А Корчма разложил, подравнял кучки и, потребовав, чтоб один из них отвернулся, громко крикнул:

– Кому?

Так обычно поступают дети, которые, спрятав руки за спину и зажав в одной из них конфету, заставляют угадывать: «В какой?»

Студентам, однако, такой способ дележки пришелся не по душе.

– Давай без фокусов, – буркнул Лагутин.

– И без этого обойдемся, – поддержал его Колосовский, – Разбирайте, я согласен последним.

Корчма, похоже, был очень обижен, что его метод дележки не получил у студентов одобрения и что они только посмеялись над его предложением.

– Значит, не совсем еще проголодались, ежели крутите носом, – сказал он, оскорбленный в самых лучших своих намерениях. – Вот когда затянете ремни на последнюю дырочку, тогда каждой крохой дорожить будете.

– Торопись, землячок, паек съесть, – весело посоветовал Цоберябой Корчме, когда тот забрал свои сухари. – А то убьет, и порция твоя пропадет.

Еще не догрызли сухари, как из тени садов появились командиры, послышался над окопами молодой, задорный голос политрука Панюшкина:

– А ну, орлы, кто хочет размяться? Есть задание!

Возле статного, туго перетянутого ремнем в талии Панюшкина Степура увидел командира своей роты, лейтенанта Осадчего, невысокого, с выпяченной грудью. Вот он, присматриваясь, склонился над Степуриным окопом.

– Это кто здесь?

– Курсант Степура.

– Ну, Степура, пойдешь?

Степуре хотелось сначала узнать, куда, о каком задании идет речь. Но не успел он спросить, как из лагутинского окопа уже прозвучало – с готовностью и словно бы даже с вызовом:

– Иду, товарищ командир!

Это Лагутин отвечал Панюшкину, и Степура заспешил:

– Иду, иду.

Ему стало досадно, что Лагутин и тут его опередил.

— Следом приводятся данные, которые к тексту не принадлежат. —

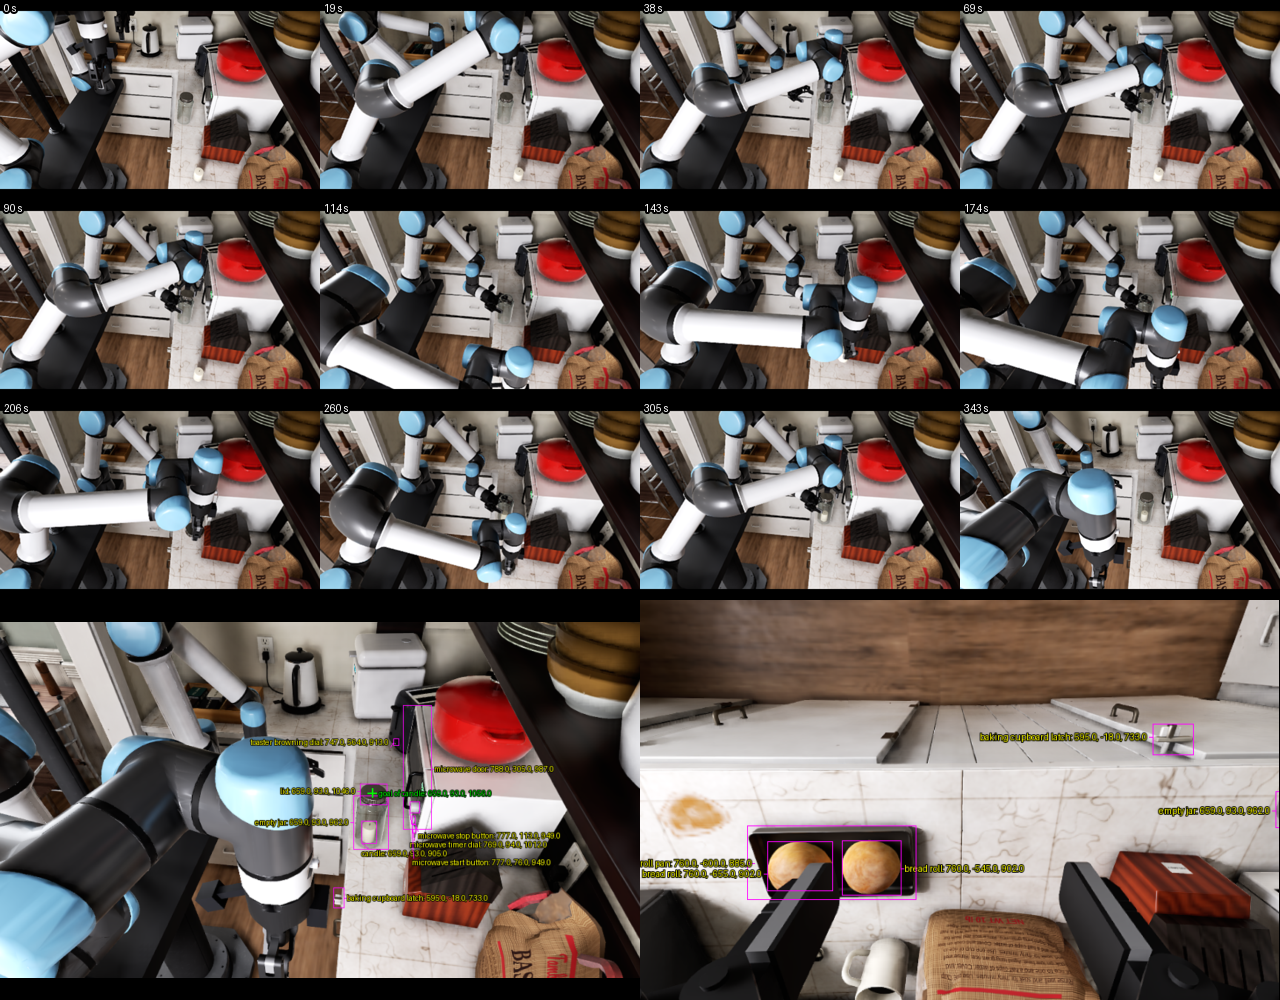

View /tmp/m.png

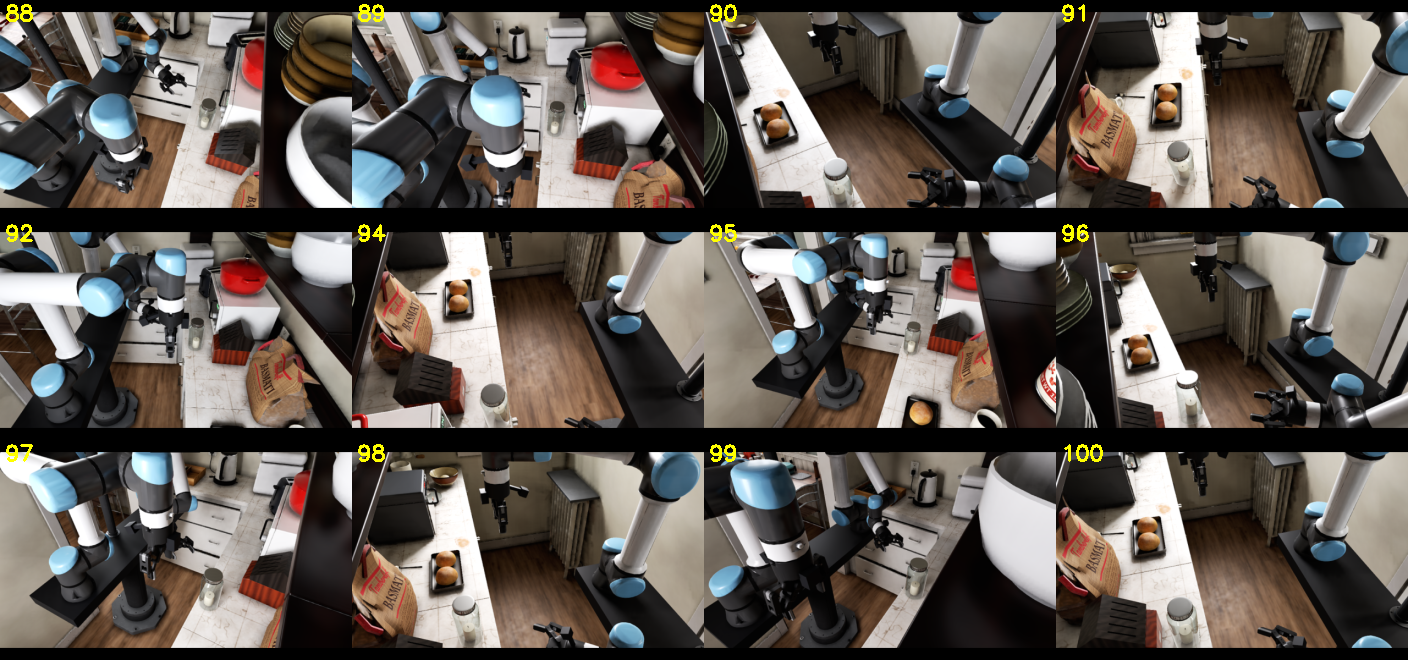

Колосовский и сержант Цоберябой тоже вызвались пойти, однако Панюшкин, который перед тем приходил благодарить их за убитого вражеского снайпера, отказал им:

– Снайперы? С вами у меня будет особый разговор.

Вскоре десятка полтора отобранных из разных подразделений бойцов стояли на темном подворье, позади кирпичного дома, в подвале которого разместился КП батальона.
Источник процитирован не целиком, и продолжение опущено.